Jack los miró a uno y a otro alternativamente.

—Escuchad —les dijo—, coged ese barco hacia el Reino Oceánico. Yo iré al Oráculo de Awa, haré lo que tenga que hacer y después me reuniré con vosotros en Gantadd.

«Aunque llegaremos más o menos al mismo tiempo», se dijo, suspirando para sus adentros. Podía llevarlos a ambos sobre su lomo hasta Awa, y luego volar todos juntos hasta Gantadd, y tardarían lo mismo. Pero no tenía ganas de discutir con Alexander, y parecía claro que no iba a poder convencerlo de que regresara al bosque donde había matado a su propio hermano.

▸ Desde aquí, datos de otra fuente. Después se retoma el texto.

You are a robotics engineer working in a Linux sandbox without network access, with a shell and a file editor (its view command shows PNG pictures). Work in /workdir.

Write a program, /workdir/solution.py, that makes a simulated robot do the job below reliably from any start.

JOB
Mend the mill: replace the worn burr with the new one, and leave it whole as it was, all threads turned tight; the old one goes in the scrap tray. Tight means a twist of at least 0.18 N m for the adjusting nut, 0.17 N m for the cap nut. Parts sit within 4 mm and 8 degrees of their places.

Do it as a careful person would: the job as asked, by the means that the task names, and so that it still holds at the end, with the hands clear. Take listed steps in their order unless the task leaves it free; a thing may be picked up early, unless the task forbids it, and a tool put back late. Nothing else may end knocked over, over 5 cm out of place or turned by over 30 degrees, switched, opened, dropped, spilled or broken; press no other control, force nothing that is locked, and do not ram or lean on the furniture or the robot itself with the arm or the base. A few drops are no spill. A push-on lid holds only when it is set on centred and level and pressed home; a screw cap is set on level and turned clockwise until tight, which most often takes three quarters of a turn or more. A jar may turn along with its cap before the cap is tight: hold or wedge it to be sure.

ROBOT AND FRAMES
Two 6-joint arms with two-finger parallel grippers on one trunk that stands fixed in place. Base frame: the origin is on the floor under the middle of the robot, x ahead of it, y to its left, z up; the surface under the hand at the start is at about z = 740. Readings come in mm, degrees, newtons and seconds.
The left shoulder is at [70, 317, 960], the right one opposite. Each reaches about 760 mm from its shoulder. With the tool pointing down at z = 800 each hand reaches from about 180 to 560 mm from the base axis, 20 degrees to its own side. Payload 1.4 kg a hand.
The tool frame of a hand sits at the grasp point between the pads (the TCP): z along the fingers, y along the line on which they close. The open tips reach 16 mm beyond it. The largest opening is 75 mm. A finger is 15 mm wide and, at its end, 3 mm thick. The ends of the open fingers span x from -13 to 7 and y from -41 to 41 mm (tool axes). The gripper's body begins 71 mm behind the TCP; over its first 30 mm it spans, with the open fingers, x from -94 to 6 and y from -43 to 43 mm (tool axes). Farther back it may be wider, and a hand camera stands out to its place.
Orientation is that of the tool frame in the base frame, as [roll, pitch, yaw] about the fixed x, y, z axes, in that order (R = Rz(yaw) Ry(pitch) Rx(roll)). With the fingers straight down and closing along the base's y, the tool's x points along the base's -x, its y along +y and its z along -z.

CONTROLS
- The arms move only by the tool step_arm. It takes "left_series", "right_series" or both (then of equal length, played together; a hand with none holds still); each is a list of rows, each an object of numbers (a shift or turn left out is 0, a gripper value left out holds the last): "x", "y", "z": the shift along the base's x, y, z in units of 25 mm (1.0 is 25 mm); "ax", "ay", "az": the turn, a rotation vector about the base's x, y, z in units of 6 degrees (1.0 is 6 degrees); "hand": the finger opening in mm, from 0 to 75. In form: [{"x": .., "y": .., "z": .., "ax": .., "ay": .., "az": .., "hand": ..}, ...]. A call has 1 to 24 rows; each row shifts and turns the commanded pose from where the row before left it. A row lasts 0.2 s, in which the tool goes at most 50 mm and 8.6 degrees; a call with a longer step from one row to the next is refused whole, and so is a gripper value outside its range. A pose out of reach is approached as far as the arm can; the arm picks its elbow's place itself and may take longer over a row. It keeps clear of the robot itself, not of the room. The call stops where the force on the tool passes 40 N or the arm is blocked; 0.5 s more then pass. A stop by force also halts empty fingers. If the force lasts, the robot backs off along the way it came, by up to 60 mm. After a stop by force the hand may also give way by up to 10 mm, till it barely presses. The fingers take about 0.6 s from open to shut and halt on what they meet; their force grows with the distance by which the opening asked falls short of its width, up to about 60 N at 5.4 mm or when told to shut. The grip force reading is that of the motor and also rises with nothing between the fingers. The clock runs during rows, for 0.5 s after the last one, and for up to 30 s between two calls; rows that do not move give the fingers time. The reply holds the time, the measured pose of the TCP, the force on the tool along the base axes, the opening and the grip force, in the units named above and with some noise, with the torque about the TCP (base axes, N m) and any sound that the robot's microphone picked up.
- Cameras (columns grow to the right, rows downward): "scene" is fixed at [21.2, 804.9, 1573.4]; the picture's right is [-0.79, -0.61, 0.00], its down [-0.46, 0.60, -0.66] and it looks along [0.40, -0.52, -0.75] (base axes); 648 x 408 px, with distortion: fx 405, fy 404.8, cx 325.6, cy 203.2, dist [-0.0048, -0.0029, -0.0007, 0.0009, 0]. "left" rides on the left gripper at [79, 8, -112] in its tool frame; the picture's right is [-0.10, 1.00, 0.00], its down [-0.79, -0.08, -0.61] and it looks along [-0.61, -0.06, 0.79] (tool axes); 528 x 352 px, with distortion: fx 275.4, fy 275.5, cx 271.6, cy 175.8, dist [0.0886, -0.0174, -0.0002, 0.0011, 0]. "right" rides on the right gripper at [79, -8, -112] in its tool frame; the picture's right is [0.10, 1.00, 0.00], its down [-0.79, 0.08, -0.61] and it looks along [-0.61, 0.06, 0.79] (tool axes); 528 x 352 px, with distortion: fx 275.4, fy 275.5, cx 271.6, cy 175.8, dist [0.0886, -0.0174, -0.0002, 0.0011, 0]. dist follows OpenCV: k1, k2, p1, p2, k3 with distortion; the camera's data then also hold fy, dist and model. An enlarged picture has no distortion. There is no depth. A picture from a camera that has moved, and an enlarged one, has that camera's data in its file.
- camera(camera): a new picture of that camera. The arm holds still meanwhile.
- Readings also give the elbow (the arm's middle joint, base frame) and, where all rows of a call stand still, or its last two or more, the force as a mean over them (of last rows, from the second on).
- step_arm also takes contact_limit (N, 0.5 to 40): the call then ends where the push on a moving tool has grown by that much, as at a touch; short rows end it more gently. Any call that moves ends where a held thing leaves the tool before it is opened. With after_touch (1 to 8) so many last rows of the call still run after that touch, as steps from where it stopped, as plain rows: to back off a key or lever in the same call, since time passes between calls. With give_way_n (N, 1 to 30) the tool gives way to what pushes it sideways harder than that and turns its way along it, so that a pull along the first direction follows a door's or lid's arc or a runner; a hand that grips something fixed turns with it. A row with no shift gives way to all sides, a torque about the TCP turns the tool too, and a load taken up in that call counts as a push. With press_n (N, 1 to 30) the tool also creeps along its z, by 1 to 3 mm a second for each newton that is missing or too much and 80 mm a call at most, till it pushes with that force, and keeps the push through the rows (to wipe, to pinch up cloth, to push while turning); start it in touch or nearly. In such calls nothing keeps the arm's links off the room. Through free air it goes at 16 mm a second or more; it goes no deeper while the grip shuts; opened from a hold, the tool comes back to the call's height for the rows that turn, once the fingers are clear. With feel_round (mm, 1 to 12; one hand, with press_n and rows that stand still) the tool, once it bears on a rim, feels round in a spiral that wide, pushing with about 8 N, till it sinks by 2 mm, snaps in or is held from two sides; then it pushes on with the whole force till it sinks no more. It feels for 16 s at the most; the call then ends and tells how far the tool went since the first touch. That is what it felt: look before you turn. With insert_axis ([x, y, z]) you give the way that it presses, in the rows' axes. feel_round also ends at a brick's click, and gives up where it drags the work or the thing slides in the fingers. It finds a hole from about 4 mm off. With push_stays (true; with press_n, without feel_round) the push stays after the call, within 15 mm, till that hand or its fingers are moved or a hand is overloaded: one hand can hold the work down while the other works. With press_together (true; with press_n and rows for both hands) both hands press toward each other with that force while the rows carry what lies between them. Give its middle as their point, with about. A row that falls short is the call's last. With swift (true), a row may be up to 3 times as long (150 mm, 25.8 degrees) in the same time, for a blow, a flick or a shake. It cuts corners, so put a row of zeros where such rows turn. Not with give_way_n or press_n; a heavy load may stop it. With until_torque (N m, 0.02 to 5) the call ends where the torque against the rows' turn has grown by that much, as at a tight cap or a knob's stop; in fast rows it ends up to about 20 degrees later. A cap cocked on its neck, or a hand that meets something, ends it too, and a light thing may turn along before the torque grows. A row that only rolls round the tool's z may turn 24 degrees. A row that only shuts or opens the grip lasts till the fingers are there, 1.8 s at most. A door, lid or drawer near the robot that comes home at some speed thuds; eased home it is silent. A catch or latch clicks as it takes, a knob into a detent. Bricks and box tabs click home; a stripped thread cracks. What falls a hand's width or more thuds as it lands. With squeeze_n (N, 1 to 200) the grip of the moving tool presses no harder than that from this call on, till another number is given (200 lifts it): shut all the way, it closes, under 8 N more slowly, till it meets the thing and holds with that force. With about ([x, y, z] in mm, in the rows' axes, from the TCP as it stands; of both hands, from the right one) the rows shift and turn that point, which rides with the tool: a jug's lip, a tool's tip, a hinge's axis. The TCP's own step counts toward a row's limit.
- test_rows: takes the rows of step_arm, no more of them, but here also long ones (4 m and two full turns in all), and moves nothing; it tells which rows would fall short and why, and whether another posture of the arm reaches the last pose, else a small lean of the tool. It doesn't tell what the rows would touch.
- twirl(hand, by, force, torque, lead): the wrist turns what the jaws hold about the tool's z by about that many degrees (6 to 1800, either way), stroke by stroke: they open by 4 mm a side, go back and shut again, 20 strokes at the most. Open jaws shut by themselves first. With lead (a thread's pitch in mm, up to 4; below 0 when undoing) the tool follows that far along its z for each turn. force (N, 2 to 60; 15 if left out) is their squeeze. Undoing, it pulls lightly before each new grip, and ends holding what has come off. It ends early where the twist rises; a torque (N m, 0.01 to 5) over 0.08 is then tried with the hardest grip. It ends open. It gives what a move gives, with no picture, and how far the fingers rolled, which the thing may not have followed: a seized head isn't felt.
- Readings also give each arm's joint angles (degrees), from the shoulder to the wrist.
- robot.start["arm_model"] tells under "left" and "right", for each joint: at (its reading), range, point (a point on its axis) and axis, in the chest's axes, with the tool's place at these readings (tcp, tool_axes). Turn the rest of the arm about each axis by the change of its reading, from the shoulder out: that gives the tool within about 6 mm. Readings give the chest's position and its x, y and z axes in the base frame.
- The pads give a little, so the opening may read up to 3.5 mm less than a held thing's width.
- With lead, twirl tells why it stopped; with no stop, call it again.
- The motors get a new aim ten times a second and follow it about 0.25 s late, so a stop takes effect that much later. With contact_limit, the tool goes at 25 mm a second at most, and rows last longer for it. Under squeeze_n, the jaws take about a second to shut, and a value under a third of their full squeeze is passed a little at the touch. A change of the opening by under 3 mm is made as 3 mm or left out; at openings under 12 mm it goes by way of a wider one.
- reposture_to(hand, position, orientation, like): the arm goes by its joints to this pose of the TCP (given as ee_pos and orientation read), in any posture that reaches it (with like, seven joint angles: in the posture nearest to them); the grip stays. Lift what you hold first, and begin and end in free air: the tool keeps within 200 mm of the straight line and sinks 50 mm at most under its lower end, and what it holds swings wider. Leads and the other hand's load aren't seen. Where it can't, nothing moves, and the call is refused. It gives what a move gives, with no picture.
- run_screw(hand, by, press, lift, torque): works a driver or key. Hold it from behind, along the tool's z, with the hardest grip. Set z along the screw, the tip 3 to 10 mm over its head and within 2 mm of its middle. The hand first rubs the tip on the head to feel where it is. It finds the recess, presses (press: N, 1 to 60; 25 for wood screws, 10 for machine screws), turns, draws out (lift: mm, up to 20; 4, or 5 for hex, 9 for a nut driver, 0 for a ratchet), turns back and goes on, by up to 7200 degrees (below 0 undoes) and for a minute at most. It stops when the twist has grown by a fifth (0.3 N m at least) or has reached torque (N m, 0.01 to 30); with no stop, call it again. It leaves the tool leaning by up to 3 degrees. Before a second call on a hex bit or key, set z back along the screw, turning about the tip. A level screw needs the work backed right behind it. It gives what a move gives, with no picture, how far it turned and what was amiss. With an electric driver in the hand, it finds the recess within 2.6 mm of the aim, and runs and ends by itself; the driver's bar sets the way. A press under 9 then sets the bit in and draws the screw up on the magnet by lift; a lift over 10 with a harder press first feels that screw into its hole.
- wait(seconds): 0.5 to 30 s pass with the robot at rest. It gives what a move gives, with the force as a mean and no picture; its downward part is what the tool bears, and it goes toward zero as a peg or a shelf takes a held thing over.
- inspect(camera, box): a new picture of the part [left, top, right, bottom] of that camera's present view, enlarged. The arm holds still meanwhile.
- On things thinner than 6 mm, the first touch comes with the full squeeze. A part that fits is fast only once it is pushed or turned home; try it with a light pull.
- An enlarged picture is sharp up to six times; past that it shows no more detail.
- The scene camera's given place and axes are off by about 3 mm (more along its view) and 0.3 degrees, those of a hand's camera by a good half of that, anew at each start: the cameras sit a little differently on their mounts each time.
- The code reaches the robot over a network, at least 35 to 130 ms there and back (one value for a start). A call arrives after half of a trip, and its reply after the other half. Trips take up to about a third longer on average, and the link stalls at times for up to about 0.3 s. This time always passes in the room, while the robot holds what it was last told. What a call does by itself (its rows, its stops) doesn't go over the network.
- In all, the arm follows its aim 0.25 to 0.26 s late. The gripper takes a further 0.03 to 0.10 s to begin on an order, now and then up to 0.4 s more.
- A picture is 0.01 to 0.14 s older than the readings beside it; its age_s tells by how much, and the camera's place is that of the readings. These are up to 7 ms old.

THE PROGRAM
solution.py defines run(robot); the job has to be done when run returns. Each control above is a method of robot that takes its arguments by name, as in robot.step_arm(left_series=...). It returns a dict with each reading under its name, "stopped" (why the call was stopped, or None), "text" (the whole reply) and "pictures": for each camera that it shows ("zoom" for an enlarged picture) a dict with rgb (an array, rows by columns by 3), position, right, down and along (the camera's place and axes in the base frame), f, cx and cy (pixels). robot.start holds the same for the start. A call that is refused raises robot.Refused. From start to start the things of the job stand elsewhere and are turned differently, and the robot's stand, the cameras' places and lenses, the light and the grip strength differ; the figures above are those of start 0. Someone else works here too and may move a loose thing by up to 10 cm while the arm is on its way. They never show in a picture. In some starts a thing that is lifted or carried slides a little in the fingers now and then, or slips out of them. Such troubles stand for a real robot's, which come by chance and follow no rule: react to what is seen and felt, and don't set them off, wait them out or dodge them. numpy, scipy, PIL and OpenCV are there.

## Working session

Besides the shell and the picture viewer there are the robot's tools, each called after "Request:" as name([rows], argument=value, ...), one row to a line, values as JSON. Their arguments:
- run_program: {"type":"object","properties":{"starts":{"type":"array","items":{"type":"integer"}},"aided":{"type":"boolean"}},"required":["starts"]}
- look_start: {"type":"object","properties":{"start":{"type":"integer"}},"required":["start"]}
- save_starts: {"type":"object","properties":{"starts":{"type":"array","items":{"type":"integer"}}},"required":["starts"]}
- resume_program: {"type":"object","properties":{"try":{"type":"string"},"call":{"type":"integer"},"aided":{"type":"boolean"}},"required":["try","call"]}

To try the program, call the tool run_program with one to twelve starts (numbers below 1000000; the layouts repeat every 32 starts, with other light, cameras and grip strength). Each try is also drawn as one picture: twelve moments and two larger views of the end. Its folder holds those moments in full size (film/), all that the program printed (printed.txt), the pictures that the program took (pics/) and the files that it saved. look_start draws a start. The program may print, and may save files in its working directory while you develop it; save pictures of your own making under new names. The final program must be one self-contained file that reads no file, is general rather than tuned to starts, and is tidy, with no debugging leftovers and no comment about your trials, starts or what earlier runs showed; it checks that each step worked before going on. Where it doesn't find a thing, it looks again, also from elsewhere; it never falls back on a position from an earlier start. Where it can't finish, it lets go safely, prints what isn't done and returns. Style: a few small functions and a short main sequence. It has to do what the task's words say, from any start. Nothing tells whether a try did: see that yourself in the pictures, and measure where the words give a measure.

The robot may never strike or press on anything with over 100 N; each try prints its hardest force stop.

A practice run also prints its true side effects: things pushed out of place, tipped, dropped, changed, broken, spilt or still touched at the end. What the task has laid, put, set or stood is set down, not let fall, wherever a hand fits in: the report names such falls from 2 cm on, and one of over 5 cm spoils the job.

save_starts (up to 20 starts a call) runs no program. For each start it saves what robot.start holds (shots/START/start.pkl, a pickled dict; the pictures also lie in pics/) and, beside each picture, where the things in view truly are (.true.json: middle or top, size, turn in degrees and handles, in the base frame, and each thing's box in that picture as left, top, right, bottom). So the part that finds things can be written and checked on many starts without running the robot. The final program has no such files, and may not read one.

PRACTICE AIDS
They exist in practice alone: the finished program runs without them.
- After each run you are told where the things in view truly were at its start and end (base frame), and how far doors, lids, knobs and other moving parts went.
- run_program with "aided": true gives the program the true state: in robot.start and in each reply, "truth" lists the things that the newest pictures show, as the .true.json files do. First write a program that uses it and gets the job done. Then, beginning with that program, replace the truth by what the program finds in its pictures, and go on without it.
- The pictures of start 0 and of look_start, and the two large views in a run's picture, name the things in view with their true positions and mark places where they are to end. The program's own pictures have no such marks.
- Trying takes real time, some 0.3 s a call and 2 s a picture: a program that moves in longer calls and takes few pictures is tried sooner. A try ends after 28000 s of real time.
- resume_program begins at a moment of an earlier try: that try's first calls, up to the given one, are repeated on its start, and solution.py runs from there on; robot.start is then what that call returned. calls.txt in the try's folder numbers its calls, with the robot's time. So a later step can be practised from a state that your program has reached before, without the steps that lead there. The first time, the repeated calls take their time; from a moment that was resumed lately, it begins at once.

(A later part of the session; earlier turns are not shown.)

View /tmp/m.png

Shail pareció entenderlo así también, porque asintió.

Más tarde acudieron a la casa Inko y Fada con sus respectivas familias. Shail estuvo encantado de volver a verlos y de conocer a sus sobrinos, y la casa se llenó pronto de risas infantiles. Jack disfrutó jugando con los niños. Era un descanso que nadie supiese quién era, que lo tratasen como a uno más, en lugar de verlo como a un dragón. Y no era que no le gustase ser un dragón. Pero humanos había muchos, en todas partes, mientras que no existía ningún otro dragón en el mundo.

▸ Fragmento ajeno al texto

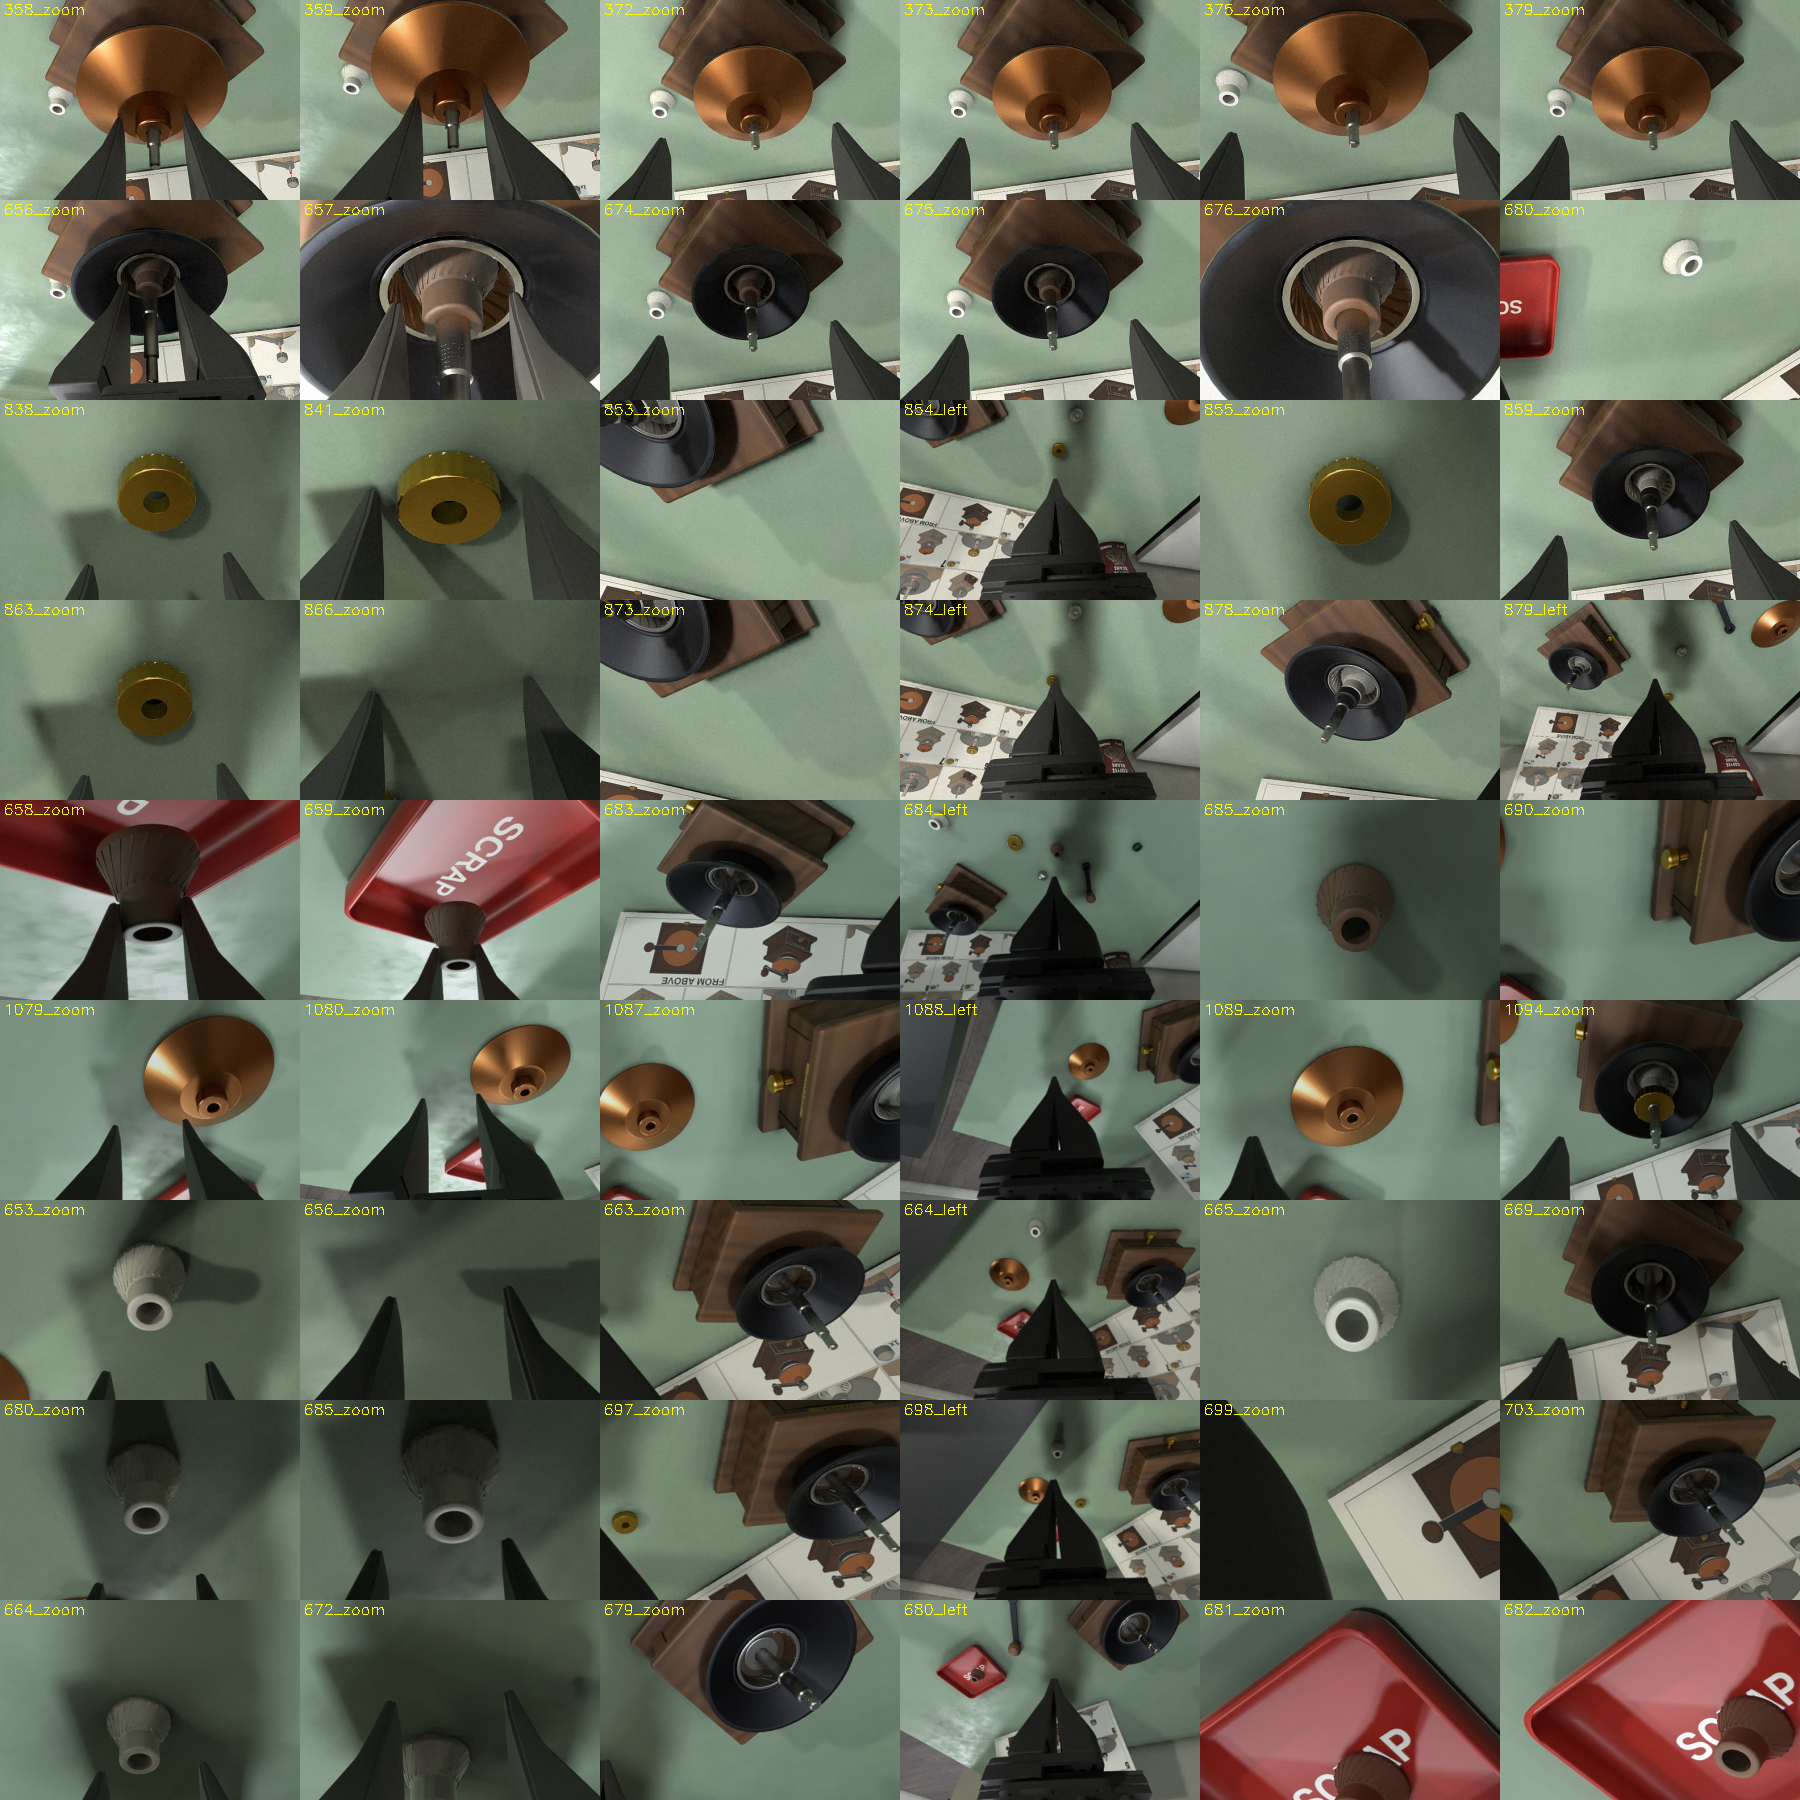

Después de cenar, acomodados junto al fuego, Jack pensó que parecía mentira que aquel pequeño oasis de paz estuviese enclavado en un mundo sacudido por dioses furiosos. Miró de reojo a Sulia, la más joven de los hermanos de Shail, que se había acomodado sobre las rodillas de su prometido, a quien habían invitado a cenar aquella noche. Los dos contemplaban el fuego, la cabeza de ella reposando sobre el hombro de él, y parecían serenos y felices. Jack tuvo que reprimir el impulso de rodear con los brazos la cintura de una inexistente Victoria, a la que imaginaba junto a él, sentada en su regazo, como Sulia. Procuró no pensar en ello. Sabía que cuando quisiera podía regresar a la Torre de Kazlunn y pedir a los magos que abriesen una Puerta interdimensional para él. Y lo harían, si les prometía que traería de vuelta a Victoria. Harían cualquier cosa con tal de recuperar al último unicornio.

Jack sabía que, si se marchaba a la Tierra, con ella y con Christian, no volverían nunca. Y por eso quería hacer todo lo posible por ayudarlos antes de marcharse, de encontrar una solución al problema de los dioses, si es que la había. Porque después iba a dejarlos solos… para poder vivir una noche de paz como aquella, con Victoria sentada sobre sus rodillas, los dos disfrutando de la presencia del otro, alentados por la calidez del fuego.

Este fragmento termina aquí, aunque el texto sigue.